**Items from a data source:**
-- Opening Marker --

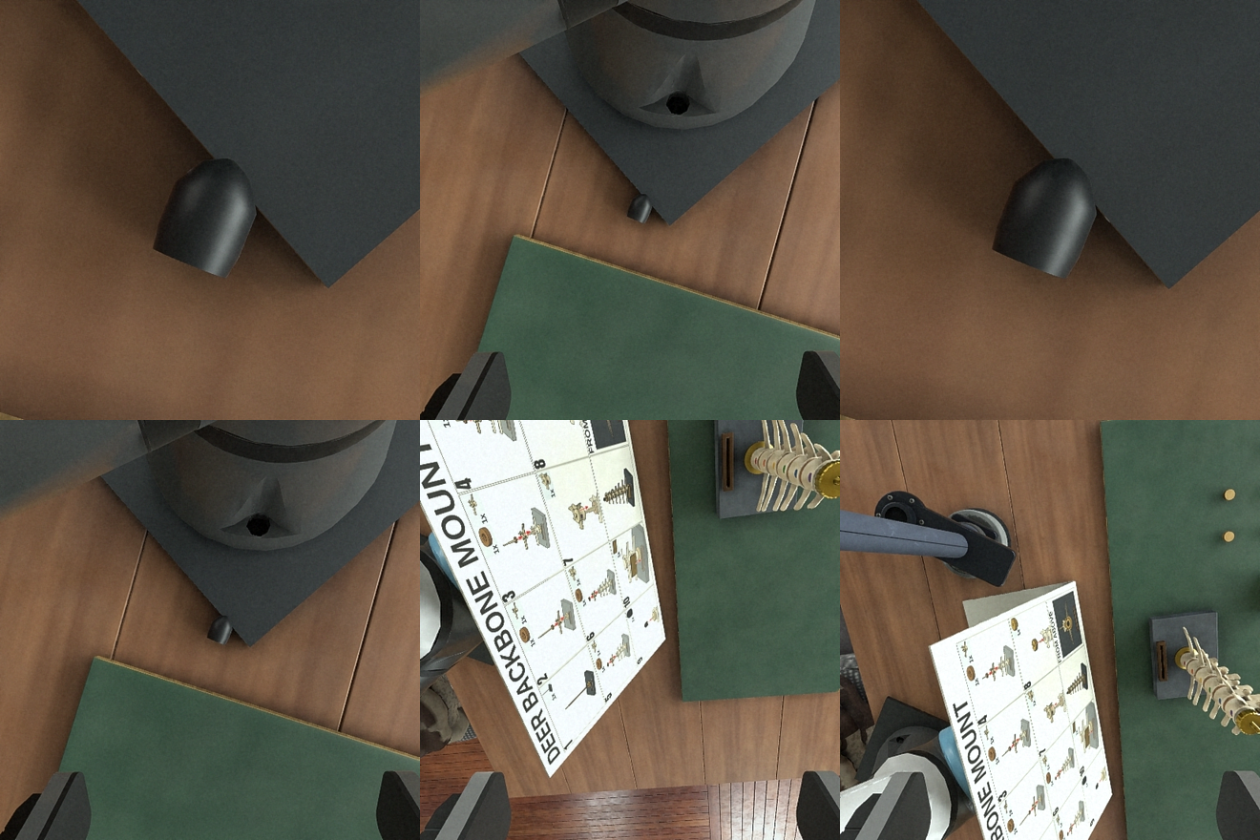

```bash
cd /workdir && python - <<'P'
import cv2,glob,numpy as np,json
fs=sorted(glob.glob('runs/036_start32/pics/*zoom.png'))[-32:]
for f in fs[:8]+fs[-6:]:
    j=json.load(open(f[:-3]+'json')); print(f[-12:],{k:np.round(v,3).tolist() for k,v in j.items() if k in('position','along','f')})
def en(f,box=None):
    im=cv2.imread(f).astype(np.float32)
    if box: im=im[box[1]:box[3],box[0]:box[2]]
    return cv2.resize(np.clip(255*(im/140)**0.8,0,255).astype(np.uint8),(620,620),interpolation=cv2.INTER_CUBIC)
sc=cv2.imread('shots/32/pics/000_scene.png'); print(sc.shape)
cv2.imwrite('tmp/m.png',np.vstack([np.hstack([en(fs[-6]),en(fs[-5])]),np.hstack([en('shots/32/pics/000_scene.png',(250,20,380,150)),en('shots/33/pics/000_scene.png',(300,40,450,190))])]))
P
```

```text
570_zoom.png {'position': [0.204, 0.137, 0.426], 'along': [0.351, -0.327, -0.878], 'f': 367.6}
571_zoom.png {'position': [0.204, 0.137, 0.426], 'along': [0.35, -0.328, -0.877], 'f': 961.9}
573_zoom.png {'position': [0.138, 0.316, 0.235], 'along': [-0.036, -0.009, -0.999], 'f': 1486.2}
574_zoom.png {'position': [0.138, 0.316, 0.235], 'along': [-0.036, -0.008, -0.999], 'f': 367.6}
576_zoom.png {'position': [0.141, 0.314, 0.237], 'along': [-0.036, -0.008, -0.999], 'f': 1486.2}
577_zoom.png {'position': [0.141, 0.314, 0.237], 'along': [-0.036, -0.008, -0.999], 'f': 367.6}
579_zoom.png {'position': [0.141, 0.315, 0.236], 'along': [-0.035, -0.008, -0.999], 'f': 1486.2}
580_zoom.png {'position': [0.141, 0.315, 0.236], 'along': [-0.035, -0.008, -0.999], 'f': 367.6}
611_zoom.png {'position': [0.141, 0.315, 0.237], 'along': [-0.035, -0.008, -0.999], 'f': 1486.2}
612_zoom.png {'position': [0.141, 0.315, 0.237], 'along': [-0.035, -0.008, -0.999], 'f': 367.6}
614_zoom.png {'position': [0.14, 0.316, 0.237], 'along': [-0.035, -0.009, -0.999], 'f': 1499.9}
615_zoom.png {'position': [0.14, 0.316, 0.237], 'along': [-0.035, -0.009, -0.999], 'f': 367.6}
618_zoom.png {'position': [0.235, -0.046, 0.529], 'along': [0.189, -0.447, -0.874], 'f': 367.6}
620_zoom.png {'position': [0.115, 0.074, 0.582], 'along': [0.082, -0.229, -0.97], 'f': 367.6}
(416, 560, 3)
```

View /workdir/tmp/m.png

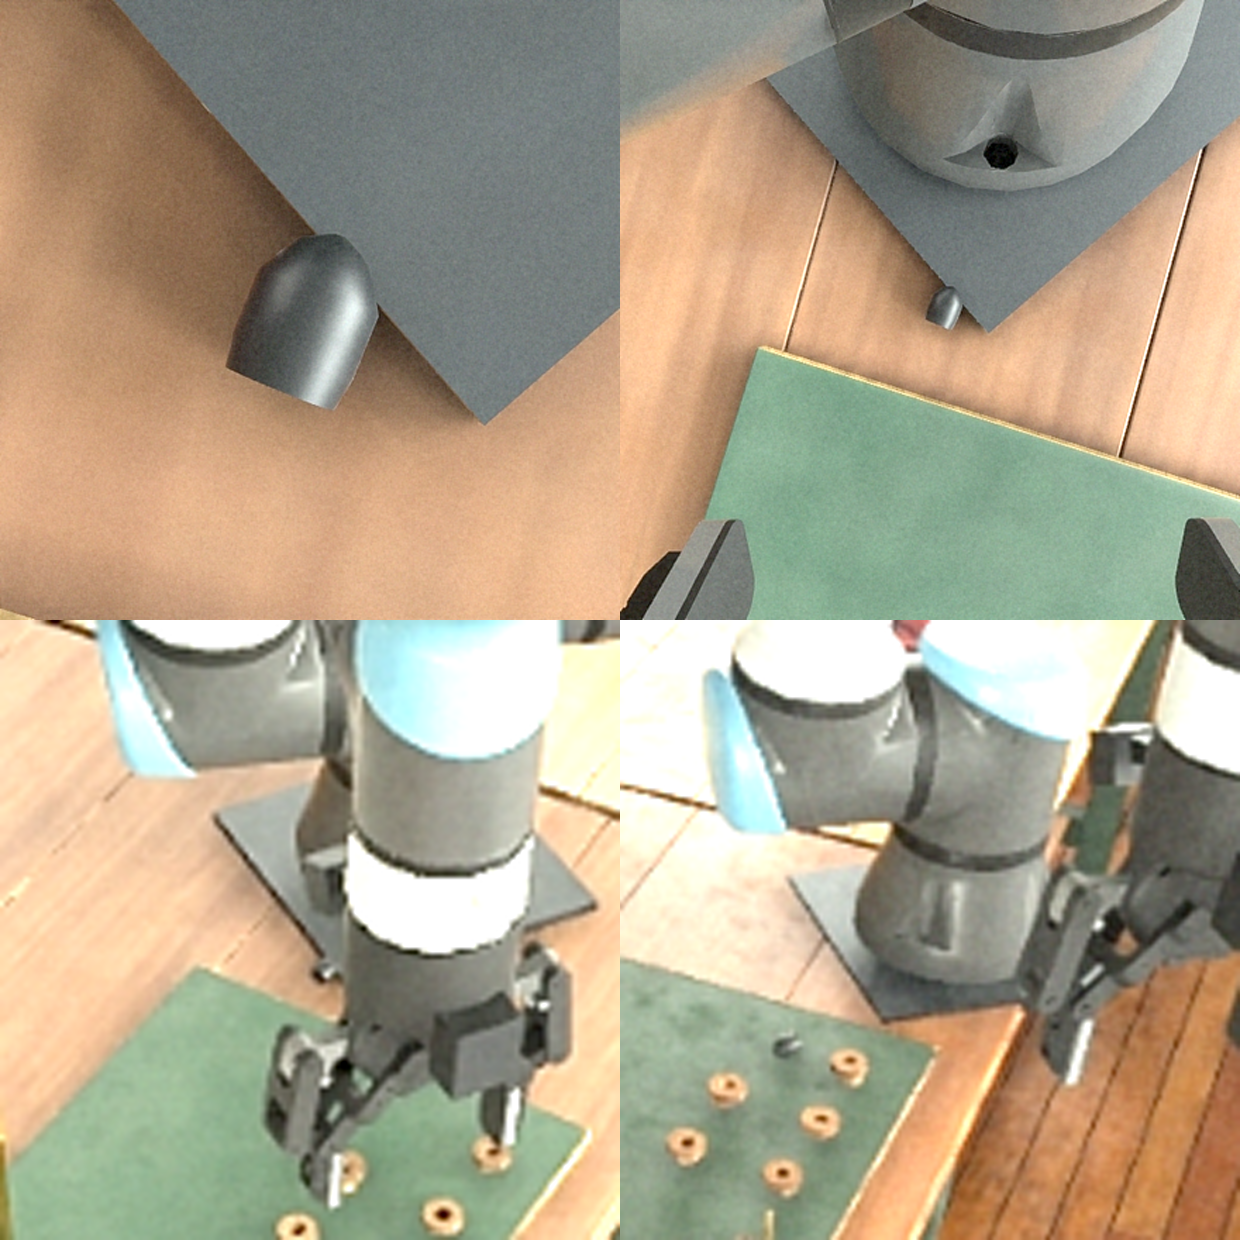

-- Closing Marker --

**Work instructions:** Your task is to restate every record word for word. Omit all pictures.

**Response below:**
```bash
cd /workdir && python - <<'P'
import cv2,glob,numpy as np,json
fs=sorted(glob.glob('runs/036_start32/pics/*zoom.png'))[-32:]
for f in fs[:8]+fs[-6:]:
    j=json.load(open(f[:-3]+'json')); print(f[-12:],{k:np.round(v,3).tolist() for k,v in j.items() if k in('position','along','f')})
def en(f,box=None):
    im=cv2.imread(f).astype(np.float32)
    if box: im=im[box[1]:box[3],box[0]:box[2]]
    return cv2.resize(np.clip(255*(im/140)**0.8,0,255).astype(np.uint8),(620,620),interpolation=cv2.INTER_CUBIC)
sc=cv2.imread('shots/32/pics/000_scene.png'); print(sc.shape)
cv2.imwrite('tmp/m.png',np.vstack([np.hstack([en(fs[-6]),en(fs[-5])]),np.hstack([en('shots/32/pics/000_scene.png',(250,20,380,150)),en('shots/33/pics/000_scene.png',(300,40,450,190))])]))
P
```

```text
570_zoom.png {'position': [0.204, 0.137, 0.426], 'along': [0.351, -0.327, -0.878], 'f': 367.6}
571_zoom.png {'position': [0.204, 0.137, 0.426], 'along': [0.35, -0.328, -0.877], 'f': 961.9}
573_zoom.png {'position': [0.138, 0.316, 0.235], 'along': [-0.036, -0.009, -0.999], 'f': 1486.2}
574_zoom.png {'position': [0.138, 0.316, 0.235], 'along': [-0.036, -0.008, -0.999], 'f': 367.6}
576_zoom.png {'position': [0.141, 0.314, 0.237], 'along': [-0.036, -0.008, -0.999], 'f': 1486.2}
577_zoom.png {'position': [0.141, 0.314, 0.237], 'along': [-0.036, -0.008, -0.999], 'f': 367.6}
579_zoom.png {'position': [0.141, 0.315, 0.236], 'along': [-0.035, -0.008, -0.999], 'f': 1486.2}
580_zoom.png {'position': [0.141, 0.315, 0.236], 'along': [-0.035, -0.008, -0.999], 'f': 367.6}
611_zoom.png {'position': [0.141, 0.315, 0.237], 'along': [-0.035, -0.008, -0.999], 'f': 1486.2}
612_zoom.png {'position': [0.141, 0.315, 0.237], 'along': [-0.035, -0.008, -0.999], 'f': 367.6}
614_zoom.png {'position': [0.14, 0.316, 0.237], 'along': [-0.035, -0.009, -0.999], 'f': 1499.9}
615_zoom.png {'position': [0.14, 0.316, 0.237], 'along': [-0.035, -0.009, -0.999], 'f': 367.6}
618_zoom.png {'position': [0.235, -0.046, 0.529], 'along': [0.189, -0.447, -0.874], 'f': 367.6}
620_zoom.png {'position': [0.115, 0.074, 0.582], 'along': [0.082, -0.229, -0.97], 'f': 367.6}
(416, 560, 3)
```

View /workdir/tmp/m.png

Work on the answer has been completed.